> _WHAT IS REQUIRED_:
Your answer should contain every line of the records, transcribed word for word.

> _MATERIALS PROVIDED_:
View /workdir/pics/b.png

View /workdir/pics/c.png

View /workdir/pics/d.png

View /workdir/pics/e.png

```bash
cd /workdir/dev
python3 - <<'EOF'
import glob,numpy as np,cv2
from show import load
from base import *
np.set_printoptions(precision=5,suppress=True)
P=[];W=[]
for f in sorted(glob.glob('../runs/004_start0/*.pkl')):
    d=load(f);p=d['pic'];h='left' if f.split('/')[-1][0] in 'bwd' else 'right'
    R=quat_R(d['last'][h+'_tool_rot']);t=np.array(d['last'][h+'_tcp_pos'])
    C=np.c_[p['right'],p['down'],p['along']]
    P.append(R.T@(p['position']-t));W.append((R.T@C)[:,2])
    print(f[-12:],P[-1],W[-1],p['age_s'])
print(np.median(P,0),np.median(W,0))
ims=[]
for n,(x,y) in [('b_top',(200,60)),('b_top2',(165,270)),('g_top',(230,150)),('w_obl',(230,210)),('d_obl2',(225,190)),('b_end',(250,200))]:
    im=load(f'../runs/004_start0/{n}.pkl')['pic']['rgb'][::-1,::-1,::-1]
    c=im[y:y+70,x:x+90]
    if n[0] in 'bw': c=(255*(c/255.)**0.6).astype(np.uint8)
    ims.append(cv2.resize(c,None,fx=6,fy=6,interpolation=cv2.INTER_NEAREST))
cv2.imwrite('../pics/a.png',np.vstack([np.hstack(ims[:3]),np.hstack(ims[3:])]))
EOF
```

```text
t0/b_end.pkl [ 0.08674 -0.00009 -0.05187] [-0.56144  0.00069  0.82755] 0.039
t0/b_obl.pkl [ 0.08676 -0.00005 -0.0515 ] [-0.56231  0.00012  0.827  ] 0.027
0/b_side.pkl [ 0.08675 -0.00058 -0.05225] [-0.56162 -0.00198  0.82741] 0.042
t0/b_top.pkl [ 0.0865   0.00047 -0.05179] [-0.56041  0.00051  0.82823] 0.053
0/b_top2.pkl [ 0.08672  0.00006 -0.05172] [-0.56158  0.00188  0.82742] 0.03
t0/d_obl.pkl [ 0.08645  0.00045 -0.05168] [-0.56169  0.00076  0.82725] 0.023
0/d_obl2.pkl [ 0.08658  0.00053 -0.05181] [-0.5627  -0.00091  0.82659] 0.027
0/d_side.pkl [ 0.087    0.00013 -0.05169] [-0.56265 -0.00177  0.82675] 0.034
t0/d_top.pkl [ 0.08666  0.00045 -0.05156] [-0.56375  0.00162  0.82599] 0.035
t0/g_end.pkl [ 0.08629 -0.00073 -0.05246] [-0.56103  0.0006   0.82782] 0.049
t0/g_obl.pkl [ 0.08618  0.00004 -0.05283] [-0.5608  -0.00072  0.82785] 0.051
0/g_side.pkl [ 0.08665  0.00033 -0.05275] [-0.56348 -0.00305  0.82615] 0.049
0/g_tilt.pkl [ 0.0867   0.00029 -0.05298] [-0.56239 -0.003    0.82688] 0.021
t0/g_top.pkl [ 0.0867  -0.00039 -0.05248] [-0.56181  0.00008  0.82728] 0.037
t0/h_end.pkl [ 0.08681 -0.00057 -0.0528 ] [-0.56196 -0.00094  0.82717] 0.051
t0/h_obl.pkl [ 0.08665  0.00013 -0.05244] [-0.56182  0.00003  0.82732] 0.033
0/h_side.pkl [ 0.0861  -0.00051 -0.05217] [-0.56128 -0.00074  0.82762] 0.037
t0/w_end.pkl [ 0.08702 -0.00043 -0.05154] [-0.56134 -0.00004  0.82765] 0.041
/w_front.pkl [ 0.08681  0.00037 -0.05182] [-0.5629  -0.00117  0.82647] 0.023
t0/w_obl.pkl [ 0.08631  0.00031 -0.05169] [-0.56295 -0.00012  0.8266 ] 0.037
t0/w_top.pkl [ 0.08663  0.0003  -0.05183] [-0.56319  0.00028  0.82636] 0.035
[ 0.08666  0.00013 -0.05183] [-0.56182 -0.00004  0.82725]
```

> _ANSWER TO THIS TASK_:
View /workdir/pics/b.png

View /workdir/pics/c.png

View /workdir/pics/d.png

View /workdir/pics/e.png

```bash
cd /workdir/dev
python3 - <<'EOF'
import glob,numpy as np,cv2
from show import load
from base import *
np.set_printoptions(precision=5,suppress=True)
P=[];W=[]
for f in sorted(glob.glob('../runs/004_start0/*.pkl')):
    d=load(f);p=d['pic'];h='left' if f.split('/')[-1][0] in 'bwd' else 'right'
    R=quat_R(d['last'][h+'_tool_rot']);t=np.array(d['last'][h+'_tcp_pos'])
    C=np.c_[p['right'],p['down'],p['along']]
    P.append(R.T@(p['position']-t));W.append((R.T@C)[:,2])
    print(f[-12:],P[-1],W[-1],p['age_s'])
print(np.median(P,0),np.median(W,0))
ims=[]
for n,(x,y) in [('b_top',(200,60)),('b_top2',(165,270)),('g_top',(230,150)),('w_obl',(230,210)),('d_obl2',(225,190)),('b_end',(250,200))]:
    im=load(f'../runs/004_start0/{n}.pkl')['pic']['rgb'][::-1,::-1,::-1]
    c=im[y:y+70,x:x+90]
    if n[0] in 'bw': c=(255*(c/255.)**0.6).astype(np.uint8)
    ims.append(cv2.resize(c,None,fx=6,fy=6,interpolation=cv2.INTER_NEAREST))
cv2.imwrite('../pics/a.png',np.vstack([np.hstack(ims[:3]),np.hstack(ims[3:])]))
EOF
```

```text
t0/b_end.pkl [ 0.08674 -0.00009 -0.05187] [-0.56144  0.00069  0.82755] 0.039
t0/b_obl.pkl [ 0.08676 -0.00005 -0.0515 ] [-0.56231  0.00012  0.827  ] 0.027
0/b_side.pkl [ 0.08675 -0.00058 -0.05225] [-0.56162 -0.00198  0.82741] 0.042
t0/b_top.pkl [ 0.0865   0.00047 -0.05179] [-0.56041  0.00051  0.82823] 0.053
0/b_top2.pkl [ 0.08672  0.00006 -0.05172] [-0.56158  0.00188  0.82742] 0.03
t0/d_obl.pkl [ 0.08645  0.00045 -0.05168] [-0.56169  0.00076  0.82725] 0.023
0/d_obl2.pkl [ 0.08658  0.00053 -0.05181] [-0.5627  -0.00091  0.82659] 0.027
0/d_side.pkl [ 0.087    0.00013 -0.05169] [-0.56265 -0.00177  0.82675] 0.034
t0/d_top.pkl [ 0.08666  0.00045 -0.05156] [-0.56375  0.00162  0.82599] 0.035
t0/g_end.pkl [ 0.08629 -0.00073 -0.05246] [-0.56103  0.0006   0.82782] 0.049
t0/g_obl.pkl [ 0.08618  0.00004 -0.05283] [-0.5608  -0.00072  0.82785] 0.051
0/g_side.pkl [ 0.08665  0.00033 -0.05275] [-0.56348 -0.00305  0.82615] 0.049
0/g_tilt.pkl [ 0.0867   0.00029 -0.05298] [-0.56239 -0.003    0.82688] 0.021
t0/g_top.pkl [ 0.0867  -0.00039 -0.05248] [-0.56181  0.00008  0.82728] 0.037
t0/h_end.pkl [ 0.08681 -0.00057 -0.0528 ] [-0.56196 -0.00094  0.82717] 0.051
t0/h_obl.pkl [ 0.08665  0.00013 -0.05244] [-0.56182  0.00003  0.82732] 0.033
0/h_side.pkl [ 0.0861  -0.00051 -0.05217] [-0.56128 -0.00074  0.82762] 0.037
t0/w_end.pkl [ 0.08702 -0.00043 -0.05154] [-0.56134 -0.00004  0.82765] 0.041
/w_front.pkl [ 0.08681  0.00037 -0.05182] [-0.5629  -0.00117  0.82647] 0.023
t0/w_obl.pkl [ 0.08631  0.00031 -0.05169] [-0.56295 -0.00012  0.8266 ] 0.037
t0/w_top.pkl [ 0.08663  0.0003  -0.05183] [-0.56319  0.00028  0.82636] 0.035
[ 0.08666  0.00013 -0.05183] [-0.56182 -0.00004  0.82725]
```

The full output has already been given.